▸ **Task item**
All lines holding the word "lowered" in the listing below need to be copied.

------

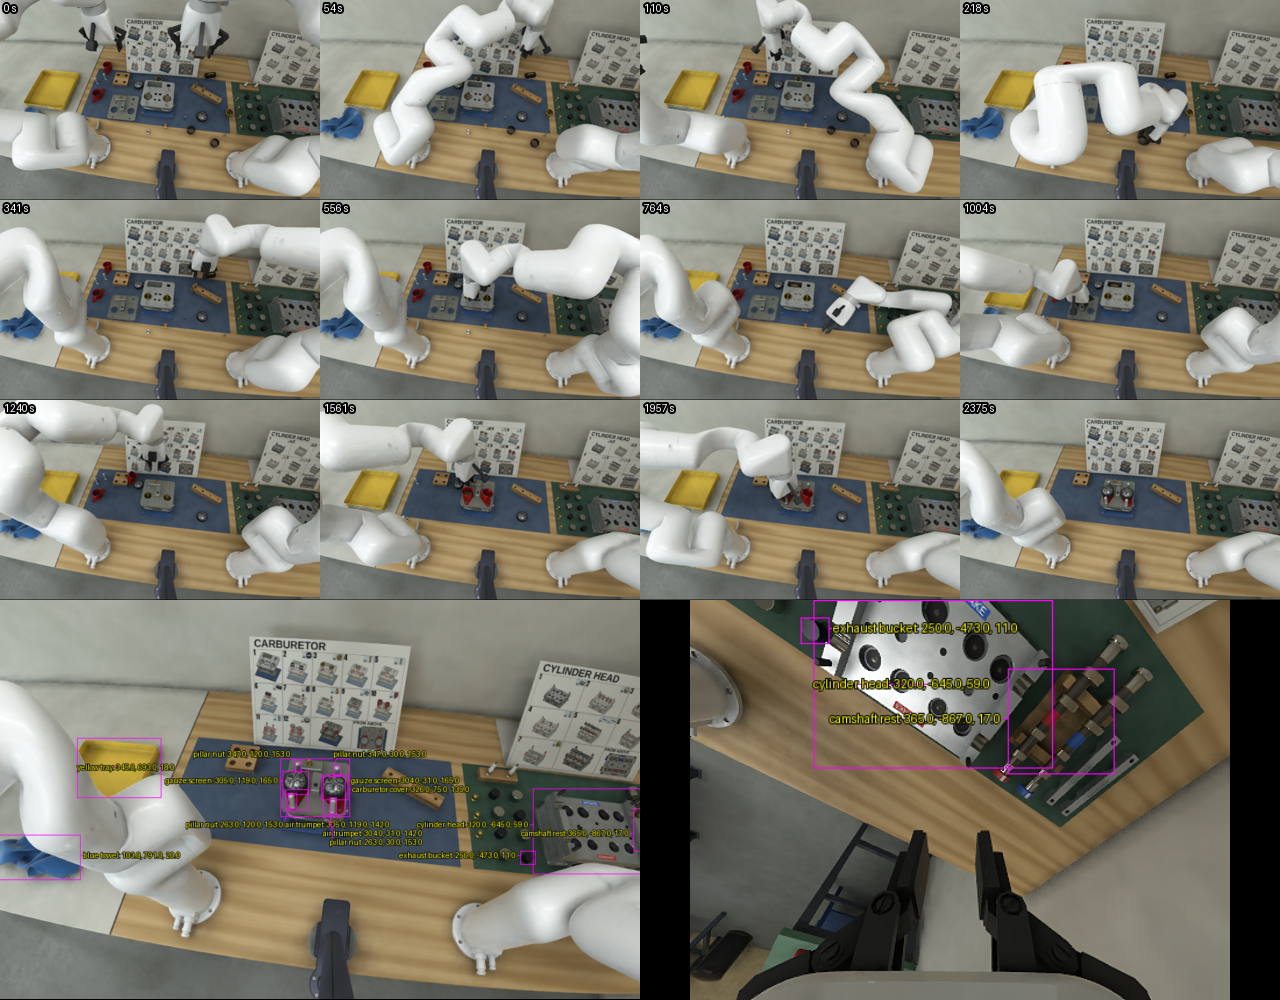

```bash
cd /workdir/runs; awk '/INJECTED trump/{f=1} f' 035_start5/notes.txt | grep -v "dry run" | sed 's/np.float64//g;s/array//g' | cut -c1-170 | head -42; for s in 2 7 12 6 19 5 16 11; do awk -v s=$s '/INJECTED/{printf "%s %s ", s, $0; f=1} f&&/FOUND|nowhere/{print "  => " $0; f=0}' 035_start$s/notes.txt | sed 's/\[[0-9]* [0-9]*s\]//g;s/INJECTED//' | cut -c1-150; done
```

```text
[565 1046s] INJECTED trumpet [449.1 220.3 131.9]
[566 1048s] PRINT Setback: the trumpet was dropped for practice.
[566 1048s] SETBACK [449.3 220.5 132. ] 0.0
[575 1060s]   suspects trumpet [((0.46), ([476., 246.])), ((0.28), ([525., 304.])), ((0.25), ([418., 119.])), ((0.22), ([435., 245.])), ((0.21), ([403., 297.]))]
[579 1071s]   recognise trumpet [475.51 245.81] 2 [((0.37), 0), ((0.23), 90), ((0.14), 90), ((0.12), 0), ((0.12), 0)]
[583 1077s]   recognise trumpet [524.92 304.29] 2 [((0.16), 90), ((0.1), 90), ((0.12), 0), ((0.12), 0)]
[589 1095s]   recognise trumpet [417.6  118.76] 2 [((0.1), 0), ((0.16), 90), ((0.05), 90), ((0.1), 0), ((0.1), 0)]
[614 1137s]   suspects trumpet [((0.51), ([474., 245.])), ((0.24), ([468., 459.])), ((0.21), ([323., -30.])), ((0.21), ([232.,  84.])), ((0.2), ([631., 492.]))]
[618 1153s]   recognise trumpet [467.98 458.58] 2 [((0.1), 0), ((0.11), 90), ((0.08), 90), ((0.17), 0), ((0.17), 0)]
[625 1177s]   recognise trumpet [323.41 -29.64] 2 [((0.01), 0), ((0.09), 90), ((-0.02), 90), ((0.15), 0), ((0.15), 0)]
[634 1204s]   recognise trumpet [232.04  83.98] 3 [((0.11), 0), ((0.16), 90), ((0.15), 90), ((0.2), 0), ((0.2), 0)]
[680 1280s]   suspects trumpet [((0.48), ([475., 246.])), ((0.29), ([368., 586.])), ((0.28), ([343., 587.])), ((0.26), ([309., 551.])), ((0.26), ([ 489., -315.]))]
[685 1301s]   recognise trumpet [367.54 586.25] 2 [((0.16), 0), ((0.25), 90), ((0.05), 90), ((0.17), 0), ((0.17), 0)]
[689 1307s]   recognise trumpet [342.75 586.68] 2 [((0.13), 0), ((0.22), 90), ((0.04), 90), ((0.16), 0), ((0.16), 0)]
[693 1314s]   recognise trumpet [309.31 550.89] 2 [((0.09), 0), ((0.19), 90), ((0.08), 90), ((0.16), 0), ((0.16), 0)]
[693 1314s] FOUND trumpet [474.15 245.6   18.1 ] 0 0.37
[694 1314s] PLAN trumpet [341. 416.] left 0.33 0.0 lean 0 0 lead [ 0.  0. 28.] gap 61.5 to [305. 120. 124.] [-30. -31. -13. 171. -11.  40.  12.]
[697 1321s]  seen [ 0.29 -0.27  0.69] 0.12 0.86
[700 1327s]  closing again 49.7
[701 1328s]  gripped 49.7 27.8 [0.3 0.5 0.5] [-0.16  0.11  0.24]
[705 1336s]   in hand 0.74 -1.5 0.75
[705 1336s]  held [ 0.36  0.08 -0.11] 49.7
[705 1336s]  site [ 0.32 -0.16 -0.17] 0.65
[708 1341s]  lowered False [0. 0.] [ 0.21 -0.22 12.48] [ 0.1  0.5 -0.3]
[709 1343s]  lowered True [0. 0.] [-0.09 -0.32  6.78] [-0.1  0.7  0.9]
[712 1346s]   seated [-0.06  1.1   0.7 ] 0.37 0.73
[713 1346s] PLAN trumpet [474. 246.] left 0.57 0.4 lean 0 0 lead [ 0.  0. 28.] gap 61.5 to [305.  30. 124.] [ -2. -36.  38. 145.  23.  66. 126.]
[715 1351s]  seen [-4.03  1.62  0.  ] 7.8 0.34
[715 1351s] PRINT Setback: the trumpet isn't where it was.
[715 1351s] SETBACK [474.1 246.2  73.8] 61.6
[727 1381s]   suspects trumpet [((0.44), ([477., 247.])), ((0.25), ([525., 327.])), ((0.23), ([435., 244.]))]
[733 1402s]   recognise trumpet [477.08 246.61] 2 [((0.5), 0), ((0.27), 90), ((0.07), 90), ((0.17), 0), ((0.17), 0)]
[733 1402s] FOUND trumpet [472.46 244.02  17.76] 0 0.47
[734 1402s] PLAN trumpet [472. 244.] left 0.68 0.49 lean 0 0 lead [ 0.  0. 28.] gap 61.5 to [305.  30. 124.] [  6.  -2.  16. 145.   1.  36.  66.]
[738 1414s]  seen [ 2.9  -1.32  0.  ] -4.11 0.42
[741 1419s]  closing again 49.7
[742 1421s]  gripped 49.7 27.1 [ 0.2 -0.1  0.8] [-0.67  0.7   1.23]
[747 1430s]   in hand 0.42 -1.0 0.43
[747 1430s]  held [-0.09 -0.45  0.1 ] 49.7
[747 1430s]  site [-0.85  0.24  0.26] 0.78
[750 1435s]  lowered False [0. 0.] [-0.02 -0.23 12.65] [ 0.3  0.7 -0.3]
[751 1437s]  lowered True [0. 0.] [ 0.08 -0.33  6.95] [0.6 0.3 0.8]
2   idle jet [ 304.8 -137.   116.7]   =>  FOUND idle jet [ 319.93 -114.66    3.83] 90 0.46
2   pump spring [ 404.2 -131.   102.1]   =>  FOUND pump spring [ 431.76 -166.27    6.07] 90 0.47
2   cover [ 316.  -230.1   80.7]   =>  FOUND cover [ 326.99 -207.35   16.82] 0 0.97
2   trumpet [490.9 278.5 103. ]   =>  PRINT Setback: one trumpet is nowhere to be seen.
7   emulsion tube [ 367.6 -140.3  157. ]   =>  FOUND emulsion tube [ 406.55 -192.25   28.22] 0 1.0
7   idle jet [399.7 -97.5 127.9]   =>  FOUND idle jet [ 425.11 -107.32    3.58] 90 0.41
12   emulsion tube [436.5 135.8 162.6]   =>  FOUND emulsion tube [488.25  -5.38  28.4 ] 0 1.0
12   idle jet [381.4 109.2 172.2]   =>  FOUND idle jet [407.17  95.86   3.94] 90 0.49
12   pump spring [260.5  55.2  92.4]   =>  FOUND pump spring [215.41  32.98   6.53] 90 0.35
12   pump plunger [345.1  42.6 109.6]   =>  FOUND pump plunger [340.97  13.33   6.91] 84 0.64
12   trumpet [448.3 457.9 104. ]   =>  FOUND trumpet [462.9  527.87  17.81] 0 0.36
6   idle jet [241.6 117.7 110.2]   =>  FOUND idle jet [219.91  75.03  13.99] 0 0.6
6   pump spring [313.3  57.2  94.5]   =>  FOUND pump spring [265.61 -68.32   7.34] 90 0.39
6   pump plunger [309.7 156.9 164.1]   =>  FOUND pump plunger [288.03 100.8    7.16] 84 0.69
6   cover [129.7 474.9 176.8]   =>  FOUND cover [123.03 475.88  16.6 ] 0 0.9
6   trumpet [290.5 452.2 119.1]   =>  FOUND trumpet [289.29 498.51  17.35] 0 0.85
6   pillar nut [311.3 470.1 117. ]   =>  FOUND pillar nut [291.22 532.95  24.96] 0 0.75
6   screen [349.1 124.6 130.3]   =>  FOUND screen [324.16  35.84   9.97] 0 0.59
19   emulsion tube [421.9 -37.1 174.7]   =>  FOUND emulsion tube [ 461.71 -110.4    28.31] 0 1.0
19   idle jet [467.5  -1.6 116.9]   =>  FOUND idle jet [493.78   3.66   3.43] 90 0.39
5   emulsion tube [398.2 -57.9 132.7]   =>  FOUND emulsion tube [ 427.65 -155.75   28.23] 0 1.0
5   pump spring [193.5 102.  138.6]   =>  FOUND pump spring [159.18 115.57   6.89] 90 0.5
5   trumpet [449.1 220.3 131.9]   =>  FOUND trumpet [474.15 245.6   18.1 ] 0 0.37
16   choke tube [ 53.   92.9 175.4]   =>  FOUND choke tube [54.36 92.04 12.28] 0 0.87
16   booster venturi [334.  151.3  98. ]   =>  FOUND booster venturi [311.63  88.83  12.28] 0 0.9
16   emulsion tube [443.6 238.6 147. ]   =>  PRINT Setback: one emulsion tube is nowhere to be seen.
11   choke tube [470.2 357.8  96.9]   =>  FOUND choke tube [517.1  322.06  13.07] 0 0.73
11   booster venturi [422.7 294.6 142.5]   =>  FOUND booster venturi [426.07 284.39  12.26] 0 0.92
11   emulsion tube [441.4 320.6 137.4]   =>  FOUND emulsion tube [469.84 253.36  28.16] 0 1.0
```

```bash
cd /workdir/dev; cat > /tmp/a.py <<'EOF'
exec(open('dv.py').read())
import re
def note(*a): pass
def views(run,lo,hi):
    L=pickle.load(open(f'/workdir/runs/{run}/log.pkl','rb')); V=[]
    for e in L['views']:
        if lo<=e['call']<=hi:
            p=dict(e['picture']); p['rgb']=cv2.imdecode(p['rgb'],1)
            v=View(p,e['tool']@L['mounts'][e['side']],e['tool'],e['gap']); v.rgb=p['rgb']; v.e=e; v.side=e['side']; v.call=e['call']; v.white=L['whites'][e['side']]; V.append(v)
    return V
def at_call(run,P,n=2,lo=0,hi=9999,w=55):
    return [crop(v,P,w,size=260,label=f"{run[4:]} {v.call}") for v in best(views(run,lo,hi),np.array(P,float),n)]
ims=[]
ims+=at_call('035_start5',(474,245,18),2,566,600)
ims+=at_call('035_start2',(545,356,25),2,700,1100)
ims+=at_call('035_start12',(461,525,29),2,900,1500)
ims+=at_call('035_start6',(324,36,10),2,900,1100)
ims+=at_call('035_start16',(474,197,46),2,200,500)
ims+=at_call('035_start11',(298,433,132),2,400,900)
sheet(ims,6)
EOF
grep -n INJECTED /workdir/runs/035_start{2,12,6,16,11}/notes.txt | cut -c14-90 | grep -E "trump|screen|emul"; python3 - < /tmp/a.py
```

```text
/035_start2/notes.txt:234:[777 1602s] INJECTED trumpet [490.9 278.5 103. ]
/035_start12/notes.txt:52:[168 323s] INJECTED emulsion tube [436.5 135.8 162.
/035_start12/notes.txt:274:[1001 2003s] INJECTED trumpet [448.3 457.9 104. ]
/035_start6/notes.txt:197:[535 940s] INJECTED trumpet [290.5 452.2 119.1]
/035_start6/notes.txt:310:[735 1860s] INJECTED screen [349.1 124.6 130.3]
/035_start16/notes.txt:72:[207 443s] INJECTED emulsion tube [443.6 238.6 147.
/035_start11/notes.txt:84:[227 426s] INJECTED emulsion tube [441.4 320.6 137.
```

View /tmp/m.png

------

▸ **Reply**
[708 1341s]  lowered False [0. 0.] [ 0.21 -0.22 12.48] [ 0.1  0.5 -0.3]
[709 1343s]  lowered True [0. 0.] [-0.09 -0.32  6.78] [-0.1  0.7  0.9]
[750 1435s]  lowered False [0. 0.] [-0.02 -0.23 12.65] [ 0.3  0.7 -0.3]
[751 1437s]  lowered True [0. 0.] [ 0.08 -0.33  6.95] [0.6 0.3 0.8]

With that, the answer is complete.